While the subsequent US success of Girls Can Tell would be the band’s best revenge, immediately after they were dropped Spoon went and made a cheeky single called Agony Of Laffitte, directed at the A&R man from Elektra responsible. So was there quite a bit of pain initially, Britt?

“Well, yeah. His name was Laffitte, and we have an expression here ‘the agony of defeat’. So we adjusted it to The Agony Of Laffitte, and the B-side was Laffitte Don’t Fail Me Now. We came up with these funny song titles and we thought this is too good not to do, ha ha! And yeah, it probably got under his skin as well.”

Apparently Nebraskan band The Faint met him recently and gave him a copy of the single?

“Actually, I heard he wasn’t too impressed!” Britt laughs.

A period of reflection after the band were dropped by Elektra did make Britt think about changing the sound of Spoon into what it is today. There’s a marked shift between Series Of Sneaks and Girls Can Tell towards more of a post-punk or new wave style.

“Yeah I don’t know what it is, but after the first two records we did feel more free to not look over our shoulder and say, ‘Is this cool?’” he reveals. “I think it was more just a matter of me finally sitting down and evaluating, ‘What kind of band is this? What kind of records are the ones that I wanna go and listen to over and over again?’ And I thought we weren’t doing a lot of the things that my favourite records do. So I wanted to try to do some of those things.”
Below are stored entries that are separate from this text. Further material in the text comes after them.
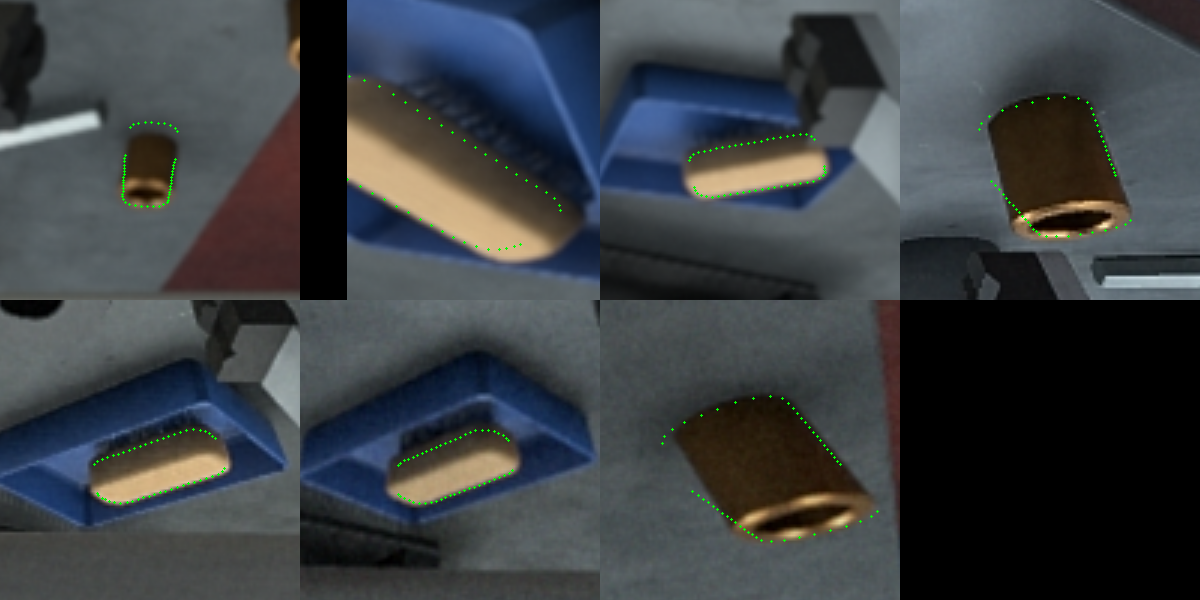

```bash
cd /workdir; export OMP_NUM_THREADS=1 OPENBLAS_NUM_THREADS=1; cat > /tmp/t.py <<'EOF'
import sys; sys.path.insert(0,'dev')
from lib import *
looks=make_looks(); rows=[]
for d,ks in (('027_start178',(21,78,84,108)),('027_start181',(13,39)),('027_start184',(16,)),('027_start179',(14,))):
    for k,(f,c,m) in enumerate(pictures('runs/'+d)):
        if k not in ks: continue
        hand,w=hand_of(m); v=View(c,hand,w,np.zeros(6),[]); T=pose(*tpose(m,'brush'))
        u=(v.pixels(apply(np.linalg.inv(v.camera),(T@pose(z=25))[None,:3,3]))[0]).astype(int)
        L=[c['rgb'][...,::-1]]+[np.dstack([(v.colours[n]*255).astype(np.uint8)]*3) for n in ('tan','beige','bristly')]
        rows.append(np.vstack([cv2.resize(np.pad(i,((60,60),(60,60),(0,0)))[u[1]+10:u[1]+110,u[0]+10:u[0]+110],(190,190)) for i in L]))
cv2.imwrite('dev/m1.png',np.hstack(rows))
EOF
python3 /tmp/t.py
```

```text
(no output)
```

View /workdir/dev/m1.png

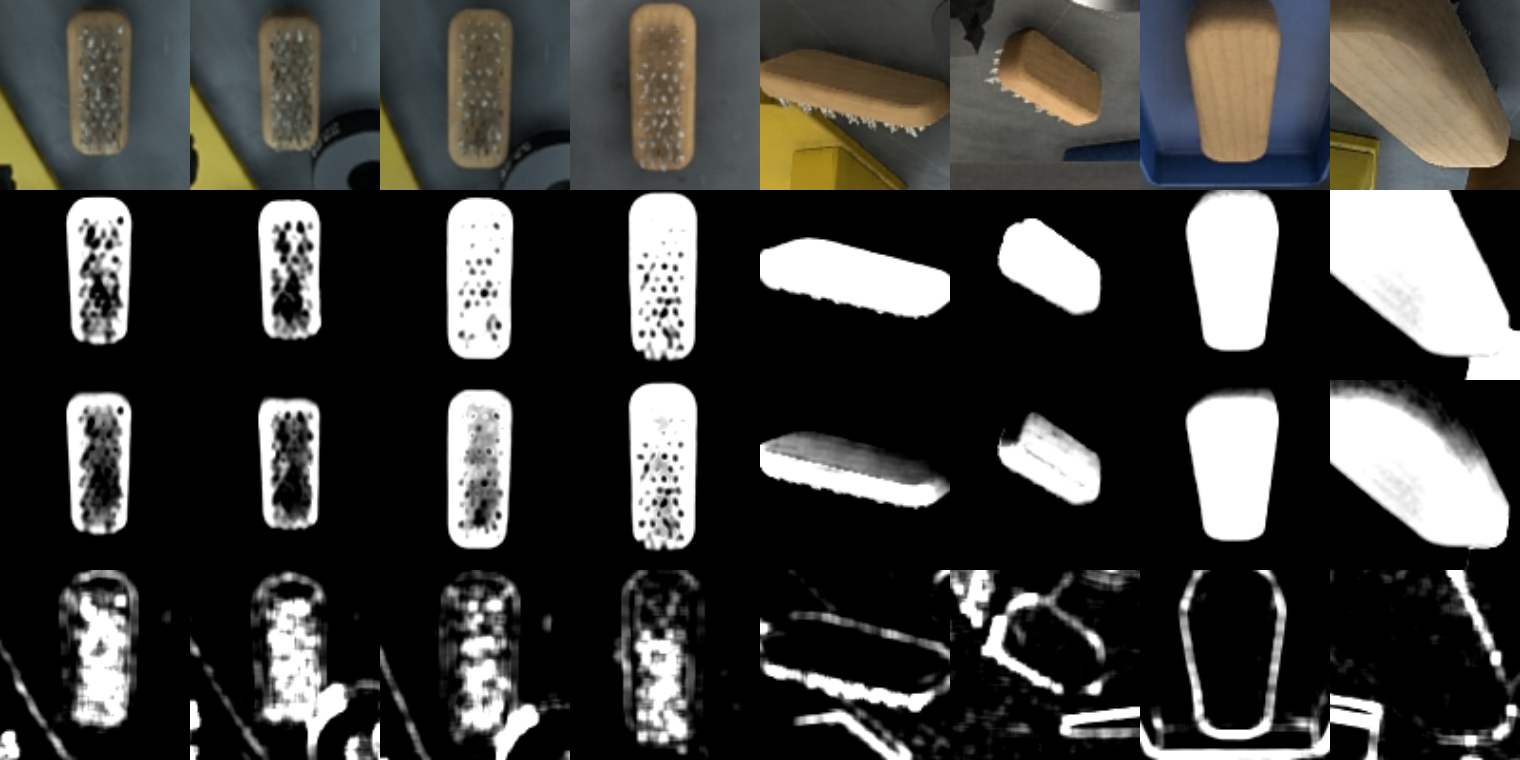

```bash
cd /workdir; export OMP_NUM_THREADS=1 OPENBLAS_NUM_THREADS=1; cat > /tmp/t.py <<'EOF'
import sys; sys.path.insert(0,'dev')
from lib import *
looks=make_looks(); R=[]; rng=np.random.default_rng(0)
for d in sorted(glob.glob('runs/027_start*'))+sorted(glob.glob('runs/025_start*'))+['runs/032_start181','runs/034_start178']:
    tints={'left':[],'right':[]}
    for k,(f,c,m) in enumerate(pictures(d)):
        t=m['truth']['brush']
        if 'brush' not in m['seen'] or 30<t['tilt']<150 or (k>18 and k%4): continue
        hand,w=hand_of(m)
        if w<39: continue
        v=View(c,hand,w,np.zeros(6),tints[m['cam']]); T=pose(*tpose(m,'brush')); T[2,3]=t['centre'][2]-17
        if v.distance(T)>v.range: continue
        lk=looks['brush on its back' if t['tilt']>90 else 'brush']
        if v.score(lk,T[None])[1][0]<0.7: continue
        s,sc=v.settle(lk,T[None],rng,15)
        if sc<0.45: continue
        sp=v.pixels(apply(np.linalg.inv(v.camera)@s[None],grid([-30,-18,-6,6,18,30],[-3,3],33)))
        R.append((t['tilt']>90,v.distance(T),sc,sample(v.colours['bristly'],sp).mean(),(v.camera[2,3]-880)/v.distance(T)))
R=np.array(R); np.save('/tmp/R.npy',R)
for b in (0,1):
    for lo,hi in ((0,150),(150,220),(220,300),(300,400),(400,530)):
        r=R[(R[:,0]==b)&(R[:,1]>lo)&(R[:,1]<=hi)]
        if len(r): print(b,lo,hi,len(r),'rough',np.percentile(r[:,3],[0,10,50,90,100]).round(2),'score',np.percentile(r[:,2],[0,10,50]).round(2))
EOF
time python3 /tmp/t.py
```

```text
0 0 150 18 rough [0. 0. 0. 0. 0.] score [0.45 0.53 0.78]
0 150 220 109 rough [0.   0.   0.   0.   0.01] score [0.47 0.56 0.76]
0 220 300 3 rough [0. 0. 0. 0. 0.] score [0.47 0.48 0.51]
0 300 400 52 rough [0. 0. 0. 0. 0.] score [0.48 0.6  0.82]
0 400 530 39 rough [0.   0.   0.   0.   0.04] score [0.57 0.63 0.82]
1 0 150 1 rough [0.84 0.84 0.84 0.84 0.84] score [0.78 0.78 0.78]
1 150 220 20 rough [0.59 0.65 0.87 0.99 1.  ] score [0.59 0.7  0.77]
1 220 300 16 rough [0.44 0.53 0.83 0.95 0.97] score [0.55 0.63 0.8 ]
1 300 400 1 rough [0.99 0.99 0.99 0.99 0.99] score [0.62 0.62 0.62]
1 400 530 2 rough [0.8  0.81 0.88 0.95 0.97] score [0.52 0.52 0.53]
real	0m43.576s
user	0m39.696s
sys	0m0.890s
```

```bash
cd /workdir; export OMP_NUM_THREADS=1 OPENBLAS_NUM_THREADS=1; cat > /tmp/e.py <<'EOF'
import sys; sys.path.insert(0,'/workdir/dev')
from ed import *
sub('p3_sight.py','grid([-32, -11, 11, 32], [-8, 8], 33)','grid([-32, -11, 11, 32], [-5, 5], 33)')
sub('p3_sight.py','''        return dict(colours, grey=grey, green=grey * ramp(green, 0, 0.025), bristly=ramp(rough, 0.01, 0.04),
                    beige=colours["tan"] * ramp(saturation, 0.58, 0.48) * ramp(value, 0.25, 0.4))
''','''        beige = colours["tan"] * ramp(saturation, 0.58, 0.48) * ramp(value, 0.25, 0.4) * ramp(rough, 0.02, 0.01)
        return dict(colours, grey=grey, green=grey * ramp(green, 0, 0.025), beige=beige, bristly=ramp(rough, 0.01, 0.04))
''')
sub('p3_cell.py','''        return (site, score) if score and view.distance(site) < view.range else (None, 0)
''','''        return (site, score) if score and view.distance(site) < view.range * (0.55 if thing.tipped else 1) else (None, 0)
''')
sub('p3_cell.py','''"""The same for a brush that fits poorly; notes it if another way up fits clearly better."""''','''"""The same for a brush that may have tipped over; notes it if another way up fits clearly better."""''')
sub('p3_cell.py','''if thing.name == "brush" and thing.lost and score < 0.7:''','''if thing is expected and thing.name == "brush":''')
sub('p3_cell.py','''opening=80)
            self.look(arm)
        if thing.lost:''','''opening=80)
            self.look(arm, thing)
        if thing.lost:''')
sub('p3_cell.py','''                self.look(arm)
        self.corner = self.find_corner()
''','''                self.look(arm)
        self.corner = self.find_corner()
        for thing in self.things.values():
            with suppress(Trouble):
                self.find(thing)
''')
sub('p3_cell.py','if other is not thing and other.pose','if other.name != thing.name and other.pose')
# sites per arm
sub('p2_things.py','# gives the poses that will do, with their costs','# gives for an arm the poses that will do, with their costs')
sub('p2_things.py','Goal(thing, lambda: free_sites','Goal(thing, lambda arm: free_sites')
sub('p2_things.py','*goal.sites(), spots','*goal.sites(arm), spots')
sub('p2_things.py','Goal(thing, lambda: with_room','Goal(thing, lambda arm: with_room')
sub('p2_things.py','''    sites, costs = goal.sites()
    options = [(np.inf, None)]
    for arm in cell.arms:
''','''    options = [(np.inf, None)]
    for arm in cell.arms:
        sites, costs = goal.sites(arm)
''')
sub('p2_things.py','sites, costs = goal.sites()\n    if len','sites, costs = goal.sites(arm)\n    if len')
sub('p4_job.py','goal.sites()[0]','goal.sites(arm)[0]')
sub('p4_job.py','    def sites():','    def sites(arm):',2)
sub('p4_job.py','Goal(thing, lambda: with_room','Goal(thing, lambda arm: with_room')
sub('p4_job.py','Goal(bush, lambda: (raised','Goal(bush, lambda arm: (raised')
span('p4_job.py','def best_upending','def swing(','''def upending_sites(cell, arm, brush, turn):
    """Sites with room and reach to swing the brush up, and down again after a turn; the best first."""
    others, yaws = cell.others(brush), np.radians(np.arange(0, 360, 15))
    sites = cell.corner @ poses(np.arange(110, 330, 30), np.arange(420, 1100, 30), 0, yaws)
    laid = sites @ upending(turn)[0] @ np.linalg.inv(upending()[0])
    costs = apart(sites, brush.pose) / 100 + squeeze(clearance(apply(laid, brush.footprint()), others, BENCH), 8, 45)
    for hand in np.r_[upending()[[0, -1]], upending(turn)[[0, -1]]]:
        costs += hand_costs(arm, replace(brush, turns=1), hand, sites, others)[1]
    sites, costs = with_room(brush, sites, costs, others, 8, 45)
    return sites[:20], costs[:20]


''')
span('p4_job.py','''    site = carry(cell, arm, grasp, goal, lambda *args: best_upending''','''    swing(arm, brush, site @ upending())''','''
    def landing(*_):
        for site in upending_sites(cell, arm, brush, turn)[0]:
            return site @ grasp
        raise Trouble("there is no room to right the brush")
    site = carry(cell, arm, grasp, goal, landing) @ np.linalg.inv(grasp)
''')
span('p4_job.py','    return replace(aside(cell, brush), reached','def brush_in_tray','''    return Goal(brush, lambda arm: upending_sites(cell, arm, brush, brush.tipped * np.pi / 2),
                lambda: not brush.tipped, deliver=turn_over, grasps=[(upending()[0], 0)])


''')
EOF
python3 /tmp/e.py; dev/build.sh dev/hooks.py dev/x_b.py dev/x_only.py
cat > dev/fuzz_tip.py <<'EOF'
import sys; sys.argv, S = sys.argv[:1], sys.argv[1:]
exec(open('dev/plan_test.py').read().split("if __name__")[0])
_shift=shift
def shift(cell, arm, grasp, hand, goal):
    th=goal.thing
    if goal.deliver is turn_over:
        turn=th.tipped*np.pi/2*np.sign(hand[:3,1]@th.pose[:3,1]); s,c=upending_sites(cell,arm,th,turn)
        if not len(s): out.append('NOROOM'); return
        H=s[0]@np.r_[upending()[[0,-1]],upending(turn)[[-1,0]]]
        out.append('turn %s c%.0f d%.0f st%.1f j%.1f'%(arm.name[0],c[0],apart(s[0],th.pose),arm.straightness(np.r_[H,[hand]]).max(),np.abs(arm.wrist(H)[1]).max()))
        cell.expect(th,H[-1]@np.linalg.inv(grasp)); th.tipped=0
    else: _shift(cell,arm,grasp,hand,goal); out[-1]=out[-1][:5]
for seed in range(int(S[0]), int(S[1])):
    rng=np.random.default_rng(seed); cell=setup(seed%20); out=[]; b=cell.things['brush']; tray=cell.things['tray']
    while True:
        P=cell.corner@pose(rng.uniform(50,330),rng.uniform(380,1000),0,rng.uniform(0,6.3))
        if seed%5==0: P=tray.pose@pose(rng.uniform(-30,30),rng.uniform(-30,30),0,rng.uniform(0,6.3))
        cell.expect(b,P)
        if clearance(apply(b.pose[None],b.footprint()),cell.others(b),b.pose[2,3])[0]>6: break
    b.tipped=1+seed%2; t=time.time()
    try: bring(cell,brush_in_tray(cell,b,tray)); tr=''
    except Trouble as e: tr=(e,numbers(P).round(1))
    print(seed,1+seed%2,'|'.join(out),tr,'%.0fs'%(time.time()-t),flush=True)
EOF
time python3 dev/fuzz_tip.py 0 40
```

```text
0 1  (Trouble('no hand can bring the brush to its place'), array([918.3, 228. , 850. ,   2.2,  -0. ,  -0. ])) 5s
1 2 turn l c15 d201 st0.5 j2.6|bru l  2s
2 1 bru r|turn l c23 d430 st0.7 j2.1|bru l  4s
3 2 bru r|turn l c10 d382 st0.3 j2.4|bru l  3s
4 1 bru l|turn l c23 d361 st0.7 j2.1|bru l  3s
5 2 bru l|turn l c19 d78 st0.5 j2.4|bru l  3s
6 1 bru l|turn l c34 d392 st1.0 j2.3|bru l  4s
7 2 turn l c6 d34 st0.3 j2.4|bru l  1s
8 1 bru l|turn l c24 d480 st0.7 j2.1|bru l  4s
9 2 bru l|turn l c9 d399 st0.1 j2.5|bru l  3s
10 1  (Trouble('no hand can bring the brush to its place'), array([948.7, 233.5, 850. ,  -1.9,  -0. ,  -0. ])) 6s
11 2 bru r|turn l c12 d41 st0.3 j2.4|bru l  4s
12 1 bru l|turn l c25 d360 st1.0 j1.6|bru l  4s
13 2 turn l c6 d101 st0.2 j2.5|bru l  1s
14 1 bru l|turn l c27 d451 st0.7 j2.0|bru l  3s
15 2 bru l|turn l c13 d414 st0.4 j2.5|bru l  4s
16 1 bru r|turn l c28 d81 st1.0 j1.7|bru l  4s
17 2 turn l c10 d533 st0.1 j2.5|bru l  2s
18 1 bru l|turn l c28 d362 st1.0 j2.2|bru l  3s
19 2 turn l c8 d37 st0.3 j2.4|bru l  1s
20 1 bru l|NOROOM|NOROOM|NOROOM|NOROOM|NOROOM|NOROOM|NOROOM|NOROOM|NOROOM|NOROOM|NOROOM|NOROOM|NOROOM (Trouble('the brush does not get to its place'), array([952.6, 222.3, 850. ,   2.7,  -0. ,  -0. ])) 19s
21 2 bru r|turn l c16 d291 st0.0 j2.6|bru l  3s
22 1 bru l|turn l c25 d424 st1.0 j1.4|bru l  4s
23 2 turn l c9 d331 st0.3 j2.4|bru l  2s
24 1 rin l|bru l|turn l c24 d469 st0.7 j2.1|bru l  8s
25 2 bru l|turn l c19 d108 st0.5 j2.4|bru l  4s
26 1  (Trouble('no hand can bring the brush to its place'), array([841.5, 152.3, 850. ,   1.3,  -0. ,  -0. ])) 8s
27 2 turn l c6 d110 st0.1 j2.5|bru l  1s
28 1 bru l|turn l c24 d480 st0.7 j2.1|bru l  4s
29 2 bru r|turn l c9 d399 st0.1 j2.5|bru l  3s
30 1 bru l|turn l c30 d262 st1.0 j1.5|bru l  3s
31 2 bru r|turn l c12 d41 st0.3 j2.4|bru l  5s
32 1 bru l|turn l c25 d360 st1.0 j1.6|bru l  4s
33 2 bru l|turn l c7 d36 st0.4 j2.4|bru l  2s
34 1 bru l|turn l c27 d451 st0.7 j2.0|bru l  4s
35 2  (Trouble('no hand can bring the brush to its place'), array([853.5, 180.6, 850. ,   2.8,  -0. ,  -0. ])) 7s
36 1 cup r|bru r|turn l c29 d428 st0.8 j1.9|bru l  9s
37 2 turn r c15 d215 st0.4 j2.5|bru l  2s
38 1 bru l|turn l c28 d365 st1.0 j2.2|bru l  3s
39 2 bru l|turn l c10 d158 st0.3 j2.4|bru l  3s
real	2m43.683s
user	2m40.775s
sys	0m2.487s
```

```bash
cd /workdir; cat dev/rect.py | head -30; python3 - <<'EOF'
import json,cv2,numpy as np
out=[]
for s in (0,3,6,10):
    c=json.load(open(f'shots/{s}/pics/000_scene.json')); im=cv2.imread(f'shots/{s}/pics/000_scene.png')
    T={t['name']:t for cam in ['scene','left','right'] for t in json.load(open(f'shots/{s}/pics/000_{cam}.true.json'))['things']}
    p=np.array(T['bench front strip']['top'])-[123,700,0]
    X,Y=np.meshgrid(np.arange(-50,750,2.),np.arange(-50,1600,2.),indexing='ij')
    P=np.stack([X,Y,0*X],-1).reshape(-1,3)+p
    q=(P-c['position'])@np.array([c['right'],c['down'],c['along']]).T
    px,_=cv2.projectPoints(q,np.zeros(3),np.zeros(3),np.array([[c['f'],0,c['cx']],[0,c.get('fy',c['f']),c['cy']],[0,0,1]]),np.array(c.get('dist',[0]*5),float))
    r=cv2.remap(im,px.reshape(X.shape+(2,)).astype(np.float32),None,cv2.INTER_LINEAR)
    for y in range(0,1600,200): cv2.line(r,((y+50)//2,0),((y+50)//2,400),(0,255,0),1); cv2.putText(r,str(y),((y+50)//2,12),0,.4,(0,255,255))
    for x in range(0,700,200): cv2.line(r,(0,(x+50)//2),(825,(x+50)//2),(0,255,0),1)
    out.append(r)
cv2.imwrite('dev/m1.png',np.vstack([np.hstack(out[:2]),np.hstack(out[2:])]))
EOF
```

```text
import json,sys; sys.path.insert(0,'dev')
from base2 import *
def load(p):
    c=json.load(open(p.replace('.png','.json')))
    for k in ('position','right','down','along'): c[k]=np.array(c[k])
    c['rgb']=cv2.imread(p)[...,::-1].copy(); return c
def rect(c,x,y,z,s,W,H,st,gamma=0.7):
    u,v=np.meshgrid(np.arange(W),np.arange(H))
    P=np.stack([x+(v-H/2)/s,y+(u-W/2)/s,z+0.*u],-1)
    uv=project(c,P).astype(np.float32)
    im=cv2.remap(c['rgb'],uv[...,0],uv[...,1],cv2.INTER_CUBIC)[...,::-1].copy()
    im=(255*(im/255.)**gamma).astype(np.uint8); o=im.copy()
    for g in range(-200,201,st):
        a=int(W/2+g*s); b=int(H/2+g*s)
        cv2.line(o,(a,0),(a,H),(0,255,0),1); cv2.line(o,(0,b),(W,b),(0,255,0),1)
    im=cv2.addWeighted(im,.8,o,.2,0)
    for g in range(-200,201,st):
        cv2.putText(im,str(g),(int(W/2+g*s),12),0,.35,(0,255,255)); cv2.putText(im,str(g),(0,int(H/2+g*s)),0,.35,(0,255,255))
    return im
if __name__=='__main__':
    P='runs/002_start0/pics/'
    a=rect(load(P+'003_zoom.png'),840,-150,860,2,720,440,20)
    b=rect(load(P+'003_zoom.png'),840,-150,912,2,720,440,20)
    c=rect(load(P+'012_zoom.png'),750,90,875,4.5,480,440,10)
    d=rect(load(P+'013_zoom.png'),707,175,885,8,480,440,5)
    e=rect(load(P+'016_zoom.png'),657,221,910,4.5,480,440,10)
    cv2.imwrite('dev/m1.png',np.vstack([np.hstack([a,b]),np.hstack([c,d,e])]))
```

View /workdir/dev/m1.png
Did that include making Spoon’s sound more direct? There’s not a lot of frivolity in the arrangements of songs on Girls Can Tell and Kill The Moonlight.

“That’s true, that is important to me,” he says. “It’s good that you point that out. I’m kind of the mind frame that when I write a song I don’t want to throw in a bridge just to make it longer. It just doesn’t feel right to me. I want it to be all meat, I want it to be all good.”

On Kill The Moonlight it seems to be what gets left out of a song is more important than what gets put in. Stay Don’t Go is based around a human beat-box, and Paper Tiger has just got pulses through it. Is it sort of finding a balance, to make it ‘deceptively simple’?

“Ha, ha!! No, it’s not simple at all. Sometimes you do need to have that huge swell of sound. But other times what makes a song work better on its own is just to strip it down to a few key elements.”

That said, Kill The Moonlight followed hot on the heels of Girls Can Tell. With two albums in two years, do you feel like you’re on a bit of a roll now?

“Yeah, definitely. We put out Girls Can Tell and we thought, ‘Wow! People are buying this record and this is even more fun than it was being in the band before, so let’s keep doing it.’ So that’s why we put out another one as fast as possible.”